Most states prohibit an agent from rebating commissions, but that doesn’t mean there aren’t ways to pay less money. Learn how commissions affect your insurance premium, and how to be a smarter consumer.

What Are Life Insurance Commissions?

Life insurance agents who sell policies from one company are known as “captive” insurance agents. They may receive lower commission rates because they may receive other benefits, such as retirement accounts and health insurance. Other salespeople, called “brokers,” are independent of any single company and can receive up to 50% higher commissions than captive agents.

Commissions and other expenses are built into the policy premium. No matter whom you buy from (agent or broker), the same policy from the same company has the commission built into the premium.


Some states may have regulations related to commission caps. For example, the New York State Department of Financial Services caps first-year commissions at 99% of the premium.

How Do Commissions Work?

An insurance agent’s commission percentage tends to change depending on the type of policy they’re selling: whole life, flexible premium or universal life, and term insurance.

Whole Life

Whole-life premiums generally have the highest commissions; usually, more than 100% of the first-year premium and the exact percentage may change depending on the age of the insured. So if an agent sells you a policy with a first-year premium of $3,600, it’s likely the insurance company will pay at least that much for a first-year commission.
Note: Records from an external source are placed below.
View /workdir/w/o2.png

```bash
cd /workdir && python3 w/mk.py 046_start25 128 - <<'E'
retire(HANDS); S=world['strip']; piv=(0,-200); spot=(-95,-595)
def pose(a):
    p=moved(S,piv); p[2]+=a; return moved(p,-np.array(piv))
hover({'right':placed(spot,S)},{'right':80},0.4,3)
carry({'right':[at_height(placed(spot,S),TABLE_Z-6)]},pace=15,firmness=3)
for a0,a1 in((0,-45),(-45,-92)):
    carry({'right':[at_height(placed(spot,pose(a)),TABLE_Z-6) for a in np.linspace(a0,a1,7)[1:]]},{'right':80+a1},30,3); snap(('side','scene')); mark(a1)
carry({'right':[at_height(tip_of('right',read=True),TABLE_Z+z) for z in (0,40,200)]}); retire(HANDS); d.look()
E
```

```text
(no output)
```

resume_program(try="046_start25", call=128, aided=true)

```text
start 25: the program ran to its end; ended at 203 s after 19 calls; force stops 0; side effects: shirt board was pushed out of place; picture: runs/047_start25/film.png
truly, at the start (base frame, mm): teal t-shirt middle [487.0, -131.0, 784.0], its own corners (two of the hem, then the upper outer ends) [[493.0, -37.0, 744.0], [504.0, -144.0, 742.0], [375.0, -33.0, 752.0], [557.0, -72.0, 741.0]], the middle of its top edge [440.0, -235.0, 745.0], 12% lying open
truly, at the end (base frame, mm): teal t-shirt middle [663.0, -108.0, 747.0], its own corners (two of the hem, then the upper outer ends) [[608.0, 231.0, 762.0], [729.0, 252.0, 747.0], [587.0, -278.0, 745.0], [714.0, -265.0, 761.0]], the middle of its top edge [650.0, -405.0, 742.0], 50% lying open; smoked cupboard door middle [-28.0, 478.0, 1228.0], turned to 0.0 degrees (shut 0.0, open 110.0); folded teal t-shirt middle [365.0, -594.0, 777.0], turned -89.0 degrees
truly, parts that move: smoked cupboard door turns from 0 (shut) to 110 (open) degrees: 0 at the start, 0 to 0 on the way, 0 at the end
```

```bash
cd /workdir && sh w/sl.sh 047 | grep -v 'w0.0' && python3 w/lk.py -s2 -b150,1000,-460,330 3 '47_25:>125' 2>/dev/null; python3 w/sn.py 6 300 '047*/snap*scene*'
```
Whole-life policies usually have at least two types of riders that can reduce the commissions in the premium you pay:

  • Term insurance rider: Term insurance riders add coverage to the policy at a low cost, and have relatively low commissions compared to what the agent earns from the whole-life policy.
  • Cash-value riders: Cash-value riders increase a policy’s cash value in its early years. Cash-value-rider commissions are a fraction of the commissions on the base policy.

Universal Life

Any premiums that you pay in the first year up to the amount of the target premium usually have a commission of 100% or more. The agent’s commission rate decreases for any premiums you pay above the target level the first year.

Term Insurance

The commission structure for term life policies is a percentage of the premium paid each year. Those commissions are likely several times lower than what an agent would earn from a whole-life or universal policy.

What’s the Best Policy for Me?

Life insurance provides protection for your family when you pass away, and can also be a vehicle for increasing a policy’s cash value. What’s best depends on your resources and circumstances. Here are some tips on how to be a smarter life insurance buyer.


Whoever is selling you life insurance should provide an illustration of values and benefits over the life of the policy. The illustration will show the:

  • Projected premium each year
  • Death benefit payable
  • Cash accumulation value, if any
  • The base or target premium
  • Any riders included on your policy


Read the illustration footnotes. They are often extensive, but contain valuable information about the premiums and benefits.

Multiple Companies

It’s good practice, especially for term insurance, to see illustrations from different companies. Term insurance is a highly competitive market, and some companies have lower premiums than others. While online calculators may be helpful for term insurance, they aren’t effective for whole-life or universal life, because there are too many potential variations.

Ask Questions

If the illustration is for whole-life or universal life, ask the agent or broker to break down the premiums for you into target or base premium, excess, and riders. If no term riders or excess premium are shown, ask to see an illustration that has them. If they are not available, ask to see a product that does have them.

Depending on what you’re trying to accomplish, the lowest premium isn’t necessarily the right answer. What you’re looking for is the most value for your premium dollar.

The Bottom Line

The commissions for life insurance products are built into the premium; they are not added onto the premium. The best way to get the most value for your premium dollar is to look carefully at the illustrations, ask for explanations about premiums and riders, and look at more than one company.

Frequently Asked Questions (FAQs)

Which states require a corporation to hold an insurance license in order to receive commissions?

Most states require an agency license for corporations to receive commissions. Iowa, Rhode Island, Tennessee, Vermont, and Wisconsin don’t.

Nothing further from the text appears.